Photo taken July 20, 2025.

For a former boomtown, Gas City has held onto a surprising amount of its past. While Jonesboro’s high school is preparing for its final bell, Gas City’s still stands. What began as a makeshift education in borrowed spaces grew into a cornerstone of the community that continues that legacy as home to those who remember when it was still full of lockers, chalkboards, and pep rallies. In a world where so many historic school buildings are left to rot or razed without ceremony, Gas City High School is a reminder that the places we once learned in can still teach us something, even if the lessons look a little different now.

Sources Cited
1 Gas City History (n.d.). City of Gas City, Indiana [Gas City]. Web. Retrieved July 20, 2025. 

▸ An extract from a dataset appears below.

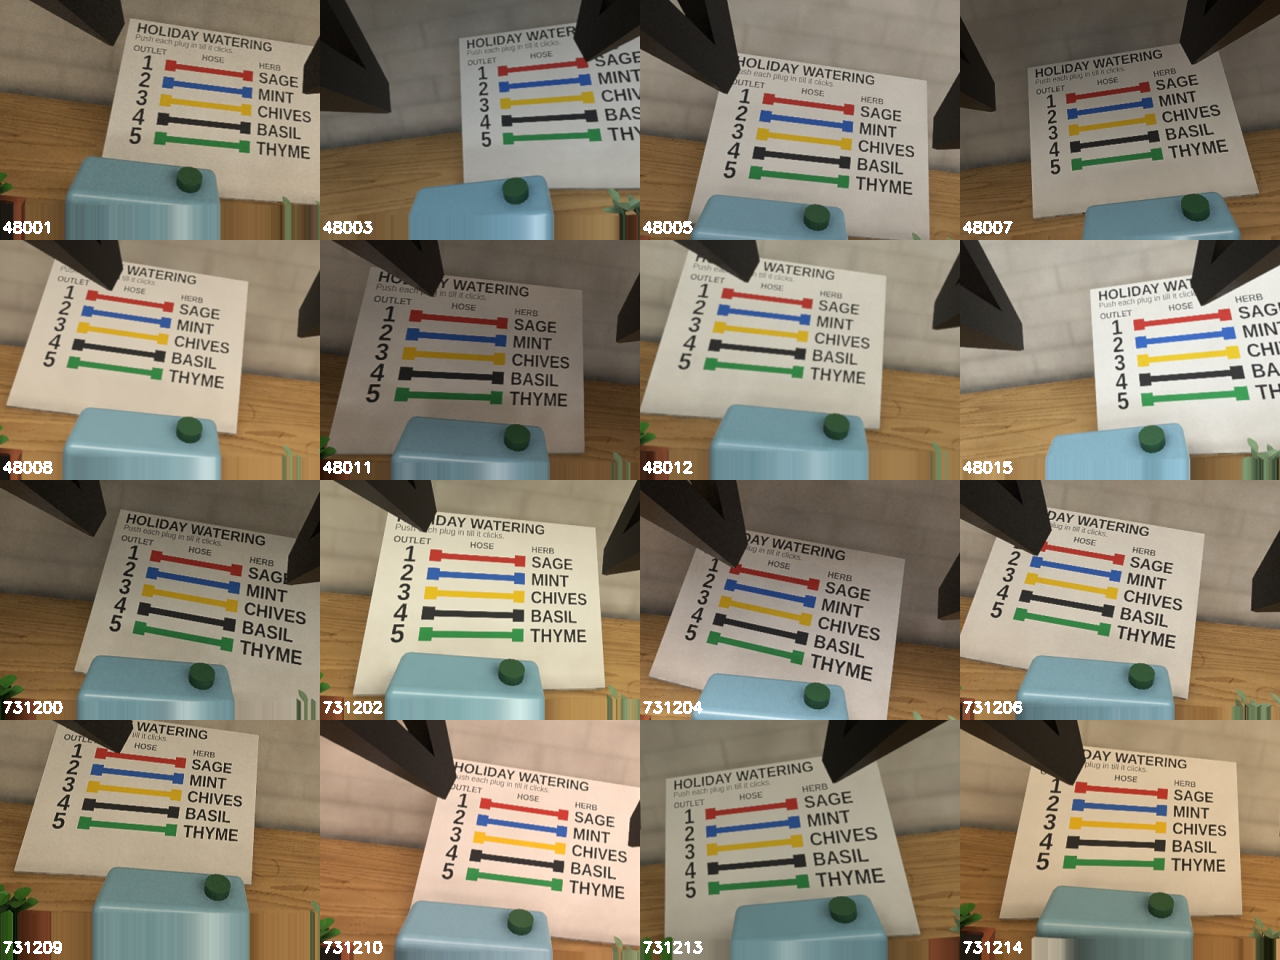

2 National Register of Historic Places, Gas City High School, Gas City, Grant County, Indiana, National Register # 03001316.
3 (See footnote 1). 
4 Gas City’s 50th Anniversary Jubilee and Homecoming 1892 – 1942 (1942, September 23, 24, 25). The Gas City Journal. 1942. 
5 The Epoch (1907). Gas City High School [Gas City]. Yearbook. 
6 Alexander, G. (2020, April 1). Gas City HS pre 1923. Old Schools of Indiana. Flickr. Web. Retrieved July 20, 2025. 
7 (see footnote 2). 
8 (see footnote 2). 
9 (See footnote 4). 
10 Gas City School Apartments Gets $346,700 Grant (2004, July 28). The Twin City Journal-Reporter. p. 1.